Anda di halaman 1dari 5

BAB 2

TINJAUAN PUSTAKA

2.1 Anatomi dan Fisiologi Ginjal


Ginjal adalah sepasang organ saluran kemih yang terletak di rongga
retroperitoneal bagian atas. Ginjal berbentuk seperti kacang dengan sisi cekung
menghadap ke medial. Bagian cekung disebut sebagai hilus renalis yang di
dalamnya terdapat apeks pelvis renalis dan struktur lain seperti pembuluh darah,
sistem limfatik, dan sistem saraf. Pembuluh darah yang menyuplai darah ke ginjal
adalah arteri renalis dan vena renalis. Ginjal mendapatkan persarafan melalui
pleksus renalis.

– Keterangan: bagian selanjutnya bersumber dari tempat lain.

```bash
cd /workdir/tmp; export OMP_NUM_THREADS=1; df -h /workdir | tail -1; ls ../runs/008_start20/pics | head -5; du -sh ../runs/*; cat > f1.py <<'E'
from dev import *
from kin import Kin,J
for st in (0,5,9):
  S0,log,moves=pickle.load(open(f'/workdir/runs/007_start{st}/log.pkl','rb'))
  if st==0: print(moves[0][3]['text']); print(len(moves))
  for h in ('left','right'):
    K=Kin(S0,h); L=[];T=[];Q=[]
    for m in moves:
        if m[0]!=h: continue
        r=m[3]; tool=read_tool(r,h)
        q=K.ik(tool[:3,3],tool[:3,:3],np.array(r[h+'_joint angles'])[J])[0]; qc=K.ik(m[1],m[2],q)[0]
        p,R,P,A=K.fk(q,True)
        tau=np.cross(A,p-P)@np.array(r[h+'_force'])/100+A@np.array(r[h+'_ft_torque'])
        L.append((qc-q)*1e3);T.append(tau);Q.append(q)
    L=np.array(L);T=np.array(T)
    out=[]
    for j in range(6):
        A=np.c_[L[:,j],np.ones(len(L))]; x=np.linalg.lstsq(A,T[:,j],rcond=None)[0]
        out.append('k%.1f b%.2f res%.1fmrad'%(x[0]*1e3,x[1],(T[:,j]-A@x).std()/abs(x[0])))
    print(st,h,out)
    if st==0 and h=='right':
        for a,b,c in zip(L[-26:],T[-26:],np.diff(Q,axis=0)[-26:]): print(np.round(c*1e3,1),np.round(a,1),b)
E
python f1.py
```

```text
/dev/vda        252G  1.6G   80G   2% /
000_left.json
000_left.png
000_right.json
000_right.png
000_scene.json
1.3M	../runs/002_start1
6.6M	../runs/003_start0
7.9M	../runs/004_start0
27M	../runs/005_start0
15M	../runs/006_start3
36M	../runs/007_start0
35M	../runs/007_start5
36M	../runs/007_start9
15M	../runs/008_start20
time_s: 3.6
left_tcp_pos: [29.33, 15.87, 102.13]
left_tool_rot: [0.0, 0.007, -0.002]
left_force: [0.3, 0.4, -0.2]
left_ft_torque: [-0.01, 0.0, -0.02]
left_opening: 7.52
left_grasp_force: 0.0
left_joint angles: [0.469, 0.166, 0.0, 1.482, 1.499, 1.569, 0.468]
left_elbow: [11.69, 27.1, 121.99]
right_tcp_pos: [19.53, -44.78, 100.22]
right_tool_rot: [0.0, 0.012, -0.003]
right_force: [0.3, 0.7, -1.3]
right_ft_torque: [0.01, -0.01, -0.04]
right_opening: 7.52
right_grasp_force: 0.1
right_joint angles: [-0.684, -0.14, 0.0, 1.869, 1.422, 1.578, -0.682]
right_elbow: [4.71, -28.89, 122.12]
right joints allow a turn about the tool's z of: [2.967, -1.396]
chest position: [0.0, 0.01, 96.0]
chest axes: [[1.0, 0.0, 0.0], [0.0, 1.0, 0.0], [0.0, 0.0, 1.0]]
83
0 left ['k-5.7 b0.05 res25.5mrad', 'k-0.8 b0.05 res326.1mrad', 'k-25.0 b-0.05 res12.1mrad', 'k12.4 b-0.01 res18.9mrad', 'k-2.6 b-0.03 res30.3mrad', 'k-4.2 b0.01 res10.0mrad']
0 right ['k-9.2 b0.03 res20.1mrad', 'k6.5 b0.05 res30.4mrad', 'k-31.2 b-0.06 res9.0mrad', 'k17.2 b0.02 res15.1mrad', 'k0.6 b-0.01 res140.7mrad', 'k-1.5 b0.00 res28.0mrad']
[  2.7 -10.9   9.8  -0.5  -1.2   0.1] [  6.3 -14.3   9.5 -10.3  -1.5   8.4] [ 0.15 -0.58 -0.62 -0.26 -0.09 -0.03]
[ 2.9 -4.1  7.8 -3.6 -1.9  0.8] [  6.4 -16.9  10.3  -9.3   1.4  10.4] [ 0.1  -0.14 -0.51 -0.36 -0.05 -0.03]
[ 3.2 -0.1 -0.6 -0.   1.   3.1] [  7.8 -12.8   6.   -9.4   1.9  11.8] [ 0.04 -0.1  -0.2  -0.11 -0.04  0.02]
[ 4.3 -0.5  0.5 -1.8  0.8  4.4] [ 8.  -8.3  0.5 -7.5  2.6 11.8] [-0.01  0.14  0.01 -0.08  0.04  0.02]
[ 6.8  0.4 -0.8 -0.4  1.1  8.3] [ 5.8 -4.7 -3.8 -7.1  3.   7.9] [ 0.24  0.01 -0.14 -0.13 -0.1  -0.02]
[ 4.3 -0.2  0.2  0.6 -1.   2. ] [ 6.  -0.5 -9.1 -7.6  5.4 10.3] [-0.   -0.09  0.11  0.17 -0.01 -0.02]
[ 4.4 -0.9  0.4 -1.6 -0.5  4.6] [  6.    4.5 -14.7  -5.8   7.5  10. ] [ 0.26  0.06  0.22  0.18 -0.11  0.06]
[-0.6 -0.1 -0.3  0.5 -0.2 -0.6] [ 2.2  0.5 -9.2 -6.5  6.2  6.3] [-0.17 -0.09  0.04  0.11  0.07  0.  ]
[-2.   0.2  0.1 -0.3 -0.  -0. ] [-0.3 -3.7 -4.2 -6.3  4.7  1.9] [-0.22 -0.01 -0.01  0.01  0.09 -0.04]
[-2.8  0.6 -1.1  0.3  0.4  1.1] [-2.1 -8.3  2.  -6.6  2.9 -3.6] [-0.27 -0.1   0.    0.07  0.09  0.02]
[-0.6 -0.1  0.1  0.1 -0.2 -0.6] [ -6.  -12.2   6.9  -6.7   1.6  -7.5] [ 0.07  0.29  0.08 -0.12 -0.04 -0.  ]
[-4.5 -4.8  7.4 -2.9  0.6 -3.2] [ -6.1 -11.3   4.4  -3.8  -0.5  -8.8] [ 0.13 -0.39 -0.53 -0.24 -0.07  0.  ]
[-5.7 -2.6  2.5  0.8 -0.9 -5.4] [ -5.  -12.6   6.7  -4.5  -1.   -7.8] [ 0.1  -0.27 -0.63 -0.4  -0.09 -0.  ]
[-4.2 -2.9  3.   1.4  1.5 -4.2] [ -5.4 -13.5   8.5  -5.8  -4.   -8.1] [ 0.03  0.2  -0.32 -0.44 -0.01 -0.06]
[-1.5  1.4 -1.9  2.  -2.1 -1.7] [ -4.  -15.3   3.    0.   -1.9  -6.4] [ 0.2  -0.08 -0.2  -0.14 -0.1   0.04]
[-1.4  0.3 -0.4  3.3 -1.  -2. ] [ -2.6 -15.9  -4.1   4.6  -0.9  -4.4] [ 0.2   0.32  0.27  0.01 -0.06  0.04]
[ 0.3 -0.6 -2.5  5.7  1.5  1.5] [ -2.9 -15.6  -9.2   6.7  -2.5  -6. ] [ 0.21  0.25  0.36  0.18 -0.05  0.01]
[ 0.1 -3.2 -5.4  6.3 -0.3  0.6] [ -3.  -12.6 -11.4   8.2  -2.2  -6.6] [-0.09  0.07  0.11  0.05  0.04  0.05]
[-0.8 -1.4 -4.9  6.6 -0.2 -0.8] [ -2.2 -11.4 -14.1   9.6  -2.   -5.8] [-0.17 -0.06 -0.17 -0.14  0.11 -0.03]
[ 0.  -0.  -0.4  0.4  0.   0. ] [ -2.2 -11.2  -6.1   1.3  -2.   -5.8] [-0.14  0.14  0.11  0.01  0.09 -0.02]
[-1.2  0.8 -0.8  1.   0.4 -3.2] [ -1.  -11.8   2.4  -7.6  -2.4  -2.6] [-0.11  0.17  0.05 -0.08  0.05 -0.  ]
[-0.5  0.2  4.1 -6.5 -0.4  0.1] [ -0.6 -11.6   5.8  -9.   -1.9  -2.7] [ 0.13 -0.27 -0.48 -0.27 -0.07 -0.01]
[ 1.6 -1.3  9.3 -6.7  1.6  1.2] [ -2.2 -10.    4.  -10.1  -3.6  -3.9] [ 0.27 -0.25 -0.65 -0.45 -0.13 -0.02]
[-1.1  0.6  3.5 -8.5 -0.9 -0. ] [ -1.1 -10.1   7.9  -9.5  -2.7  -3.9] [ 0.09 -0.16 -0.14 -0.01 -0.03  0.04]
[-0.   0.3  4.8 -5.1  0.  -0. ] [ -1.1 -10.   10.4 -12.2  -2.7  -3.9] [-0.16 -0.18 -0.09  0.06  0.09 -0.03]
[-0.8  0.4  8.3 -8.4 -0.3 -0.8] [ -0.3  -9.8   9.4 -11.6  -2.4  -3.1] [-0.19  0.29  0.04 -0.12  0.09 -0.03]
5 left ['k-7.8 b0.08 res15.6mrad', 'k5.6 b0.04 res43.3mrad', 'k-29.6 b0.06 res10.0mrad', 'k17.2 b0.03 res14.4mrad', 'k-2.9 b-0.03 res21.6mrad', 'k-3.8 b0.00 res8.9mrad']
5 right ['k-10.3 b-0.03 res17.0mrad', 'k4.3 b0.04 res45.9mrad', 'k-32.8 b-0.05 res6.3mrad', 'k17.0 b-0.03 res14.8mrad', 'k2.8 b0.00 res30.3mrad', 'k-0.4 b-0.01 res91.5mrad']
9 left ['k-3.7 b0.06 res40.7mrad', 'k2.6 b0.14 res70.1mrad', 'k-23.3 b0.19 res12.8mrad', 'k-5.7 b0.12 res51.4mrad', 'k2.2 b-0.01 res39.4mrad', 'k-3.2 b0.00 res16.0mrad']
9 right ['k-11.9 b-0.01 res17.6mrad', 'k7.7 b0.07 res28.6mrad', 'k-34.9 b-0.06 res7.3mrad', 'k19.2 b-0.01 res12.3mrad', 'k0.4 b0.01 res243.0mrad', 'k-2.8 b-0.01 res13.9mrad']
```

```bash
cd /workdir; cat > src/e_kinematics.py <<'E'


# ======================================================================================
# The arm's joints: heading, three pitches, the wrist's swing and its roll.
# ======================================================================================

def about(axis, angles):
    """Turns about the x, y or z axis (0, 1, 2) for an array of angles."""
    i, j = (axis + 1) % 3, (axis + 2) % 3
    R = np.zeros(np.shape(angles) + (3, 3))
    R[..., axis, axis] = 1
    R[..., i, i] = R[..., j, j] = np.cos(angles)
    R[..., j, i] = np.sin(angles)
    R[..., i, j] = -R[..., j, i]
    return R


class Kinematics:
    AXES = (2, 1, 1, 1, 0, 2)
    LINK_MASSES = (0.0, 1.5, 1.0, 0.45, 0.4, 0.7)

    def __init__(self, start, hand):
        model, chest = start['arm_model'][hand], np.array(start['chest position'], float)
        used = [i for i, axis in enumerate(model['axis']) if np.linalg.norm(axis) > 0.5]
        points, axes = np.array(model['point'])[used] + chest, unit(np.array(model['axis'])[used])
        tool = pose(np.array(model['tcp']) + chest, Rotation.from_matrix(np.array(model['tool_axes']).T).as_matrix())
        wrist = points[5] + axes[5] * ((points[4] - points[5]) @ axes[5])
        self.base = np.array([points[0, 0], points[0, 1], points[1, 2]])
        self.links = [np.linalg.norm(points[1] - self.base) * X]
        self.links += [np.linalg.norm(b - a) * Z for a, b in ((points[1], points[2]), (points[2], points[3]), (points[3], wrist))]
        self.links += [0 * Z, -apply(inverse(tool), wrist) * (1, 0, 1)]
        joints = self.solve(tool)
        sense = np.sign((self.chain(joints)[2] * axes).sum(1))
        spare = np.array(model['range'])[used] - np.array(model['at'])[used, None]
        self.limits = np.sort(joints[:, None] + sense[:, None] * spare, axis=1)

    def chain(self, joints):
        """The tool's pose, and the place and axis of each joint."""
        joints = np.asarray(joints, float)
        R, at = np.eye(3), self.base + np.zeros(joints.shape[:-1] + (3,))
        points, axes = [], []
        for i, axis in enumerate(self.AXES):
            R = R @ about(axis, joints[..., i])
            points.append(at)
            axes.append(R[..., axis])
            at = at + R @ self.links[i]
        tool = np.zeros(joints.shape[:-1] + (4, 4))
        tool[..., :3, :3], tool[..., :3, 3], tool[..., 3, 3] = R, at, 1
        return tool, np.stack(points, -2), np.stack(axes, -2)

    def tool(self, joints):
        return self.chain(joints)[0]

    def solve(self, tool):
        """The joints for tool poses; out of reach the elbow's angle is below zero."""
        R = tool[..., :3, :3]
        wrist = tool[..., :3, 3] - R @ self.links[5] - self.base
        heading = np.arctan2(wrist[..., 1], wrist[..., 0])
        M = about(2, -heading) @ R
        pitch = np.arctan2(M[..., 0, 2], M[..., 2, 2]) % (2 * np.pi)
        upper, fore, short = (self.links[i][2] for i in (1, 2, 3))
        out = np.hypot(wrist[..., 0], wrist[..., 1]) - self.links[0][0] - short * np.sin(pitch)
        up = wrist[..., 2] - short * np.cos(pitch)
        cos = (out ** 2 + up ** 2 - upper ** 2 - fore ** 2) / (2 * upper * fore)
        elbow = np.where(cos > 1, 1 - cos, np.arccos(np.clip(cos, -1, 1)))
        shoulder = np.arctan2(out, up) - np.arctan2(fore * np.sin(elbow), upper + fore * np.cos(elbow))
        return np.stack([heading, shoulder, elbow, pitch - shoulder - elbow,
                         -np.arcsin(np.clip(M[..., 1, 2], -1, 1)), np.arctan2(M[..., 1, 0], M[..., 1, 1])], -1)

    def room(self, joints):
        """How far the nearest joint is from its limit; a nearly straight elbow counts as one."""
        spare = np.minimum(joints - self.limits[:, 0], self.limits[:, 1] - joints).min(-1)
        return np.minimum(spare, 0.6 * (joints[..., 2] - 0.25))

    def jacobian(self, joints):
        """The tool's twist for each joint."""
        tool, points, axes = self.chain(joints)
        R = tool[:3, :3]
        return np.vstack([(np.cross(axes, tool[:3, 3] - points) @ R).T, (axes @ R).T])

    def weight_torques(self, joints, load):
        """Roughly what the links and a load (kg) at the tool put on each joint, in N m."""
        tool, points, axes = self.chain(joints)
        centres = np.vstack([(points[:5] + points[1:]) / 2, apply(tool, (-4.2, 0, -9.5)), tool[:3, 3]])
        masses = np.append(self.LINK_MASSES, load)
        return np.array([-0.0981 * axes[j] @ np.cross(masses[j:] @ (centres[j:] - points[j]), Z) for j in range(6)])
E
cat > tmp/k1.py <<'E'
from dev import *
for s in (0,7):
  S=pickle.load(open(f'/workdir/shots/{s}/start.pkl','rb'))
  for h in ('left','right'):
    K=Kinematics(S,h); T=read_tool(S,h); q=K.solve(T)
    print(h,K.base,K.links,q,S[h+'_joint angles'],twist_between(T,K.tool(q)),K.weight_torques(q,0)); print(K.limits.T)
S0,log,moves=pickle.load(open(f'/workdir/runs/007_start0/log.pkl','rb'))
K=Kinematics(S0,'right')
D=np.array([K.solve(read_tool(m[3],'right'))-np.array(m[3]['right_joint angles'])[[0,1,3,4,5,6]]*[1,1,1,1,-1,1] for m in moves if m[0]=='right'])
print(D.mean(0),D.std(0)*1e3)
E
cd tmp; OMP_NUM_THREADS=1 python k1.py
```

Secara anatomis ginjal terbagi menjadi 2 bagian, yaitu korteks dan
medula ginjal. Korteks ginjal terletak lebih superfisial dan di dalamnya terdapat
berjuta nefron. Nefron merupakan unit fungsional terkecil ginjal. Medula ginjal
yang terletak lebih profundus banyak terdapat duktuli atau saluran kecil yang
mengalirkan hasil ultrafiltrasi berupa urine (Purnomo, 2011).

Gambar 2.1
Anatomi Ginjal (Adam, 2007)

Ginjal memiliki fungsi penting bagi tubuh, yaitu mengeluarkan konstituen


plasma yang tidak dibutuhkan di urine sementara menahan bahan-bahan yang
bermanfaat bagi tubuh. Fungsi ini dijalankan ginjal melalui tiga proses dasar yaitu
(1) filtrasi glomerulus, perpindahan non-diskriminatif plasma bebas-protein dari
darah ke dalam tubulus; (2) reabsorbsi tubulus, pemindahan selektif konstituen
tertentu di filtrat kembali ke dalam darah kapiler peritubulus; (3) sekresi tubulus,
perpindahan sangat spesifik bahan-bahan tertentu dari darah kapiler peritubulus ke
dalam cairan tubulus. Segala sesuatu yang difiltrasi tetapi tidak direabsobsi akan
diekskresikan sebagai urine (Sherwood, 2014).
Setiap hari tidak kurang dari 180 liter cairan tubuh difiltrasi di glomerulus
dan menghasilkan urine sebanyak 1-2 liter. Selain itu, ginjal memiliki beberapa
fungsi lain yang tidak kalah penting seperti mengontrol hormon aldosterone dan
ADH (anti diuretic hormone) yang mengatur jumlah cairan tubuh, mengatur
metabolisme ion kalsium dan vitamin D, serta menghasilkan beberapa hormon
seperti renin yang berperan mengatur tekanan darah, eritropoetin yang berperan
dalam pembentukan sel darah merah, dan hormon prostaglandin yang berguna
dalam berbagai mekanisme tubuh (Purnomo, 2011).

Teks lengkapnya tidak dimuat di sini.